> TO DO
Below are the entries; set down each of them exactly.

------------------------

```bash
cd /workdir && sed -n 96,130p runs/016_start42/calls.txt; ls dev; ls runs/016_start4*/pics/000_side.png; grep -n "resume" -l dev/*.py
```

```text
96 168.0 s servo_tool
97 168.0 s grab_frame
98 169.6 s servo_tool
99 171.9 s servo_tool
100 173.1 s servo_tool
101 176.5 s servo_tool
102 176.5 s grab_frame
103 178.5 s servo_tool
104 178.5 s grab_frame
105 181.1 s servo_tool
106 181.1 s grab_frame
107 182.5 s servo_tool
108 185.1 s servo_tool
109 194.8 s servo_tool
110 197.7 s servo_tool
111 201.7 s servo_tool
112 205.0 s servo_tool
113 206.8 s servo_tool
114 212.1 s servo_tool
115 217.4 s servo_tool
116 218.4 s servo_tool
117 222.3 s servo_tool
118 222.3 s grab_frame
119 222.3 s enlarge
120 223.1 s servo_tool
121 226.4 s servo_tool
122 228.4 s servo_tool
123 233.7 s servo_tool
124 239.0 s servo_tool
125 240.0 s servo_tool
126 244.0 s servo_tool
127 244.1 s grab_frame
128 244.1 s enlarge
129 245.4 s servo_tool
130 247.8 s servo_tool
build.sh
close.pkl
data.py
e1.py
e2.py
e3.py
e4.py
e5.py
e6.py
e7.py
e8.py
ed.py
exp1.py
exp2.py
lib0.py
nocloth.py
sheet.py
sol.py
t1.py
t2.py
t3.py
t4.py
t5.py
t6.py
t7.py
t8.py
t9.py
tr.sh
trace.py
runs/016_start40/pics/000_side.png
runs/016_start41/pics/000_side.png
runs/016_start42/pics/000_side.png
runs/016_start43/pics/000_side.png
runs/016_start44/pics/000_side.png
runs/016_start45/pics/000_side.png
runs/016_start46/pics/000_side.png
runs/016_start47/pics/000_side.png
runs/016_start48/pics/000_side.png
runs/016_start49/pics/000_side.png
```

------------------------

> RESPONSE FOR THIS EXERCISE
```bash
cd /workdir && sed -n 96,130p runs/016_start42/calls.txt; ls dev; ls runs/016_start4*/pics/000_side.png; grep -n "resume" -l dev/*.py
```

```text
96 168.0 s servo_tool
97 168.0 s grab_frame
98 169.6 s servo_tool
99 171.9 s servo_tool
100 173.1 s servo_tool
101 176.5 s servo_tool
102 176.5 s grab_frame
103 178.5 s servo_tool
104 178.5 s grab_frame
105 181.1 s servo_tool
106 181.1 s grab_frame
107 182.5 s servo_tool
108 185.1 s servo_tool
109 194.8 s servo_tool
110 197.7 s servo_tool
111 201.7 s servo_tool
112 205.0 s servo_tool
113 206.8 s servo_tool
114 212.1 s servo_tool
115 217.4 s servo_tool
116 218.4 s servo_tool
117 222.3 s servo_tool
118 222.3 s grab_frame
119 222.3 s enlarge
120 223.1 s servo_tool
121 226.4 s servo_tool
122 228.4 s servo_tool
123 233.7 s servo_tool
124 239.0 s servo_tool
125 240.0 s servo_tool
126 244.0 s servo_tool
127 244.1 s grab_frame
128 244.1 s enlarge
129 245.4 s servo_tool
130 247.8 s servo_tool
build.sh
close.pkl
data.py
e1.py
e2.py
e3.py
e4.py
e5.py
e6.py
e7.py
e8.py
ed.py
exp1.py
exp2.py
lib0.py
nocloth.py
sheet.py
sol.py
t1.py
t2.py
t3.py
t4.py
t5.py
t6.py
t7.py
t8.py
t9.py
tr.sh
trace.py
runs/016_start40/pics/000_side.png
runs/016_start41/pics/000_side.png
runs/016_start42/pics/000_side.png
runs/016_start43/pics/000_side.png
runs/016_start44/pics/000_side.png
runs/016_start45/pics/000_side.png
runs/016_start46/pics/000_side.png
runs/016_start47/pics/000_side.png
runs/016_start48/pics/000_side.png
runs/016_start49/pics/000_side.png
```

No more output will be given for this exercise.